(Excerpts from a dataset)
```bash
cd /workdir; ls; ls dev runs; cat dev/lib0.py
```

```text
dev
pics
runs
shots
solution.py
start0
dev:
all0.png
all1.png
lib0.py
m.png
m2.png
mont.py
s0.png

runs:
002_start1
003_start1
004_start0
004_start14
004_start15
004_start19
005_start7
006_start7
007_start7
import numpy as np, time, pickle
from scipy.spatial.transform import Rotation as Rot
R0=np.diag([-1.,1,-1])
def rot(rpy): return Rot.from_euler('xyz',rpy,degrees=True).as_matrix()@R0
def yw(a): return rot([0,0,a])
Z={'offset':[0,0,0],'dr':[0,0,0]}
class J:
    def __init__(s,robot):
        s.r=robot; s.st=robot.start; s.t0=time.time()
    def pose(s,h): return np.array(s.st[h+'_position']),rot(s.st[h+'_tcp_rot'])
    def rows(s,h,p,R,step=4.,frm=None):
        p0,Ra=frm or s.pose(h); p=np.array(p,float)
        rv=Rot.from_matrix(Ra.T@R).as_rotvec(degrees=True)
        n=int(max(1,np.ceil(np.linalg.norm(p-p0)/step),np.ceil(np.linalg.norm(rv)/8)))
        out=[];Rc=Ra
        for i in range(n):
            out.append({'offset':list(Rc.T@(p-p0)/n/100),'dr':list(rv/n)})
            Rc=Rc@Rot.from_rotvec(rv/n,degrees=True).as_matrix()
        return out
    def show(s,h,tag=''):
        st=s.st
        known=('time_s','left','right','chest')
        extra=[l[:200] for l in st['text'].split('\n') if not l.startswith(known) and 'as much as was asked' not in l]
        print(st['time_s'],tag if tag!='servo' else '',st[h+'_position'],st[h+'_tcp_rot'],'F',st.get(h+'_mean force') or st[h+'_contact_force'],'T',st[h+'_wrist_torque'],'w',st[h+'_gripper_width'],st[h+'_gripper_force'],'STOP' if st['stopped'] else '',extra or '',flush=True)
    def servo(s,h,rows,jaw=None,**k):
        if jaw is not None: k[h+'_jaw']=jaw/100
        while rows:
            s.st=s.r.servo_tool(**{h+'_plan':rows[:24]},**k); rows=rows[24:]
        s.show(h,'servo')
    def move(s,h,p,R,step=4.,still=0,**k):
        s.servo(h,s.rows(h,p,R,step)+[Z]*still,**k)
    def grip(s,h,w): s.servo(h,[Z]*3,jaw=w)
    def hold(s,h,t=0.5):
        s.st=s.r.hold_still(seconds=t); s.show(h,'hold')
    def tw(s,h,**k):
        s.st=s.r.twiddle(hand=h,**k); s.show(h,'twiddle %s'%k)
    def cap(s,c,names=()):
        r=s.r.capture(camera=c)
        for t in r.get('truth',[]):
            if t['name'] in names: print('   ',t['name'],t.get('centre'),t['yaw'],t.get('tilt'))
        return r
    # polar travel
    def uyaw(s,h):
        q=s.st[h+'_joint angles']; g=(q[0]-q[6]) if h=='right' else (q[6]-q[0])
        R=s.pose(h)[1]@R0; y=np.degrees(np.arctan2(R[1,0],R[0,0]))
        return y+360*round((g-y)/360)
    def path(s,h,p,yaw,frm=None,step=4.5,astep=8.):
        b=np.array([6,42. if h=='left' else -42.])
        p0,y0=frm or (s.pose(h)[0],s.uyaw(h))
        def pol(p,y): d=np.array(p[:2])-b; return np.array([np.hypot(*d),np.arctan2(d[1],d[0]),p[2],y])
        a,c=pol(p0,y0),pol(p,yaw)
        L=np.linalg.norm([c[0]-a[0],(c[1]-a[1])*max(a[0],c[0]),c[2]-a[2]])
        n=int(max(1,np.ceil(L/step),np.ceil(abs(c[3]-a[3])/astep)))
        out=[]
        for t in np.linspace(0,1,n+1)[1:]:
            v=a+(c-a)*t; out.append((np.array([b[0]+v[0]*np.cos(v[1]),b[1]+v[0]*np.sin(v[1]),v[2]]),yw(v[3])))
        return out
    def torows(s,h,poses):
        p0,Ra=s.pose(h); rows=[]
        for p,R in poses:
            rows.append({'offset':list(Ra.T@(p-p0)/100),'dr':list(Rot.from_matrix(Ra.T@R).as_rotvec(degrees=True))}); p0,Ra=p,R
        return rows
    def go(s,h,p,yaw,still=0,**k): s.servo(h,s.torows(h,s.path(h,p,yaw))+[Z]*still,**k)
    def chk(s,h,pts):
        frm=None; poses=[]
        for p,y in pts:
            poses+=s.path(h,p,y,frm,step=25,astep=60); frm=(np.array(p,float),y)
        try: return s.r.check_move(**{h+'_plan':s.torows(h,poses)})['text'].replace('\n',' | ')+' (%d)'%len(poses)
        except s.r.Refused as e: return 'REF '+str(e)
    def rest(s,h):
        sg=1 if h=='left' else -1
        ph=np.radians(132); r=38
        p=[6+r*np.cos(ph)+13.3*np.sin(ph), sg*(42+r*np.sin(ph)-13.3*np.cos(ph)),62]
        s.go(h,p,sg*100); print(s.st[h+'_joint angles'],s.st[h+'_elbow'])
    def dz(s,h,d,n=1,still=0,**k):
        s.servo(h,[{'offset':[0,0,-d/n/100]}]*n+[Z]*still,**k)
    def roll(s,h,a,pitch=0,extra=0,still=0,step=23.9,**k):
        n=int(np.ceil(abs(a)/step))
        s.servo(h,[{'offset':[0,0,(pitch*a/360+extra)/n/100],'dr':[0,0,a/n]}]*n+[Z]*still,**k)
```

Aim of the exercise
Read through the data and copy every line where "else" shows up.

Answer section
        print(st['time_s'],tag if tag!='servo' else '',st[h+'_position'],st[h+'_tcp_rot'],'F',st.get(h+'_mean force') or st[h+'_contact_force'],'T',st[h+'_wrist_torque'],'w',st[h+'_gripper_width'],st[h+'_gripper_force'],'STOP' if st['stopped'] else '',extra or '',flush=True)
        q=s.st[h+'_joint angles']; g=(q[0]-q[6]) if h=='right' else (q[6]-q[0])
        b=np.array([6,42. if h=='left' else -42.])
        sg=1 if h=='left' else -1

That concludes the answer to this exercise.